How much we care about the lives of others, as if there wasn’t enough teak in ours! And not only that, we often put ourselves on a pedestal to throw stones in the form of disqualifications at others. In any departure from the script of a character subscribed to fame, we free ourselves like stern magistrates to pass judgment. “Or is it that they haven’t used their private life to make a profit?”, we say. Gossip, formerly associated with hairdressers, sweeps through the corridors of Congress and penetrates television news, as has happened with Ana Obregón and her daughter, born from a surrogate pregnancy.

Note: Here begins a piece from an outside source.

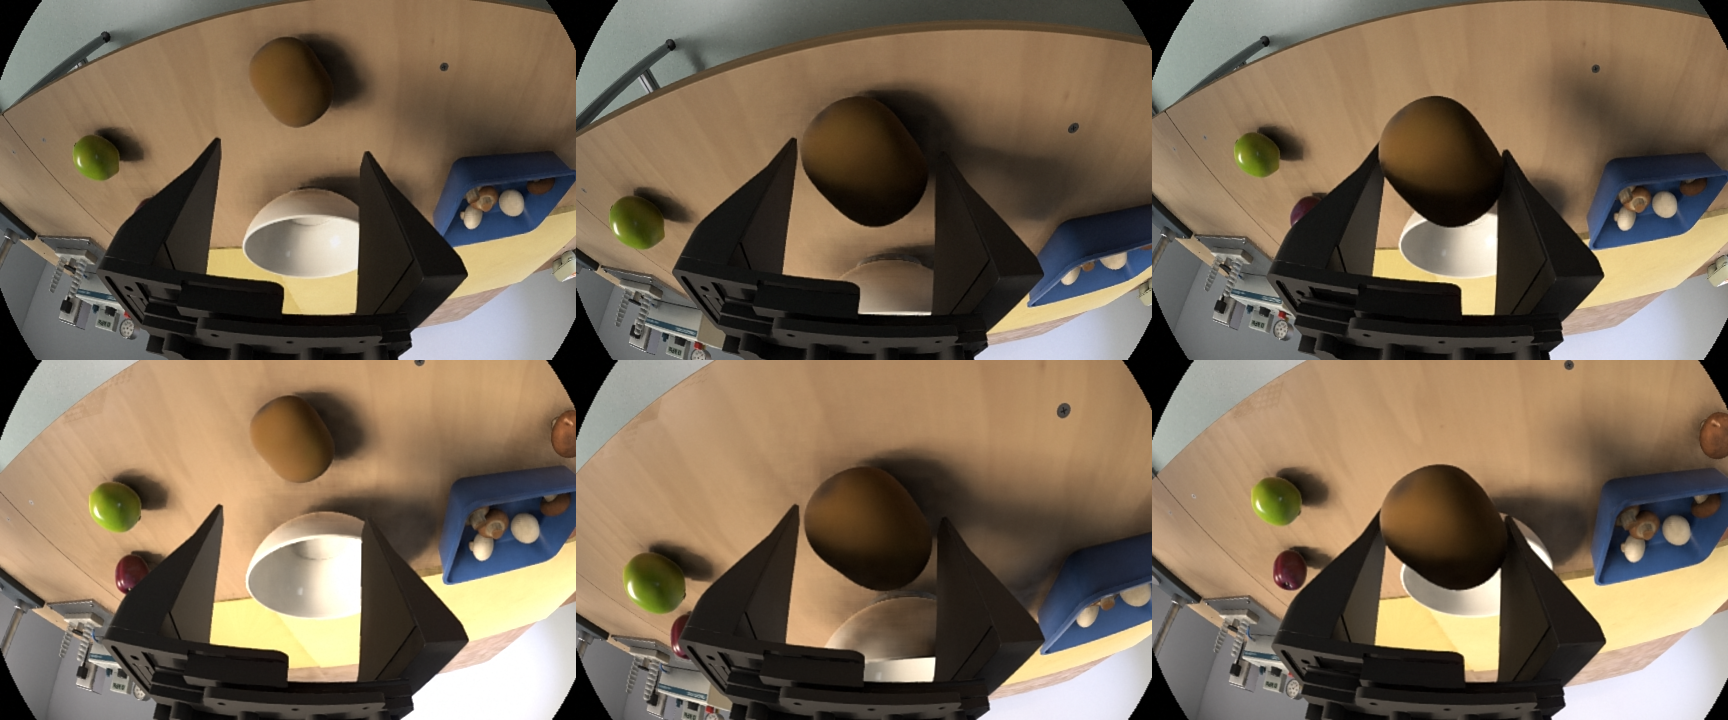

In The Fall, Albert Camus reflected on innocence and guilt, also on the social deficit of solid values. He points out that we all, without exception, carry a judge inside. And he exposes the greatest of human torments, “that you be judged without law”. “Deprived of the natural brake – he adds -, the judges, unleashed at random, send you away in nothing”. In Spain, surrogacy is not legal. However, a handful of people have resorted to it abroad. According to data shared by sociologist Ana Trejo, between 2010 and 2020, Spanish consulates received 2,856 registration requests for minors born through this procedure. Almost all were accepted.

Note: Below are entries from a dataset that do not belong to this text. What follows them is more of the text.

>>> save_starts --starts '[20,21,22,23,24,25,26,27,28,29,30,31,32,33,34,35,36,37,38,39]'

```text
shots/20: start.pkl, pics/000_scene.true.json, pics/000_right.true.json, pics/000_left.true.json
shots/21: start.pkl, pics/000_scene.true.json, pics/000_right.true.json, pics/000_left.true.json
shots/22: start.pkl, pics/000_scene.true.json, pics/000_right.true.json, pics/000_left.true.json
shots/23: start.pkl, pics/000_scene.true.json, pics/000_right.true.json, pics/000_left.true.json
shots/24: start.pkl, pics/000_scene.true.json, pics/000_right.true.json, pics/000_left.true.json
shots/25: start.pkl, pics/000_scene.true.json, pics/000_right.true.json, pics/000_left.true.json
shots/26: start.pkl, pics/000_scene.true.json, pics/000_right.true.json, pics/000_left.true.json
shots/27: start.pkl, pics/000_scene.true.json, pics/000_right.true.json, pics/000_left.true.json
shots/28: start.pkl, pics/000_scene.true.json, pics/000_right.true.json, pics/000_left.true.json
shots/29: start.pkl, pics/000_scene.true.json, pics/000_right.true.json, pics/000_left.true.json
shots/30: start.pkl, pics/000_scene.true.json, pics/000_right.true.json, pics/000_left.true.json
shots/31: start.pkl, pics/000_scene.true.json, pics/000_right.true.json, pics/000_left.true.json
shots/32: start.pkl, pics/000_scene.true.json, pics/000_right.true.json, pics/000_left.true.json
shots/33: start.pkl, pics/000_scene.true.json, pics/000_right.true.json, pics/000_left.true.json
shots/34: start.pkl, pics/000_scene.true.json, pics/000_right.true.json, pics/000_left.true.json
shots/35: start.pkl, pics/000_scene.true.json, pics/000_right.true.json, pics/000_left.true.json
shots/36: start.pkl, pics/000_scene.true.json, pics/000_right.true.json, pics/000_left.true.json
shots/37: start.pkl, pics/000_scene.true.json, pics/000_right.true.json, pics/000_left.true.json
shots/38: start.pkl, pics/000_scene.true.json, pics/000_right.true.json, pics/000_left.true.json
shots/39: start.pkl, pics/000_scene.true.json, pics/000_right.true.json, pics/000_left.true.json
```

Some famous men have resorted to it without being condemned as severely as single women. “Why don’t they adopt?”, we ask angrily. Tearing a baby from the arms of the one who gave birth to it is undoubtedly a strange act, and even more so if there is money involved. It is a wreck in the natural chain of life. But how many abuses are committed daily against this order without making a fuss? Far from judging this woman, with her Miami, her smile, her grief, her bells and her exclusives, I think how fame turns against a person until they sit in the dock.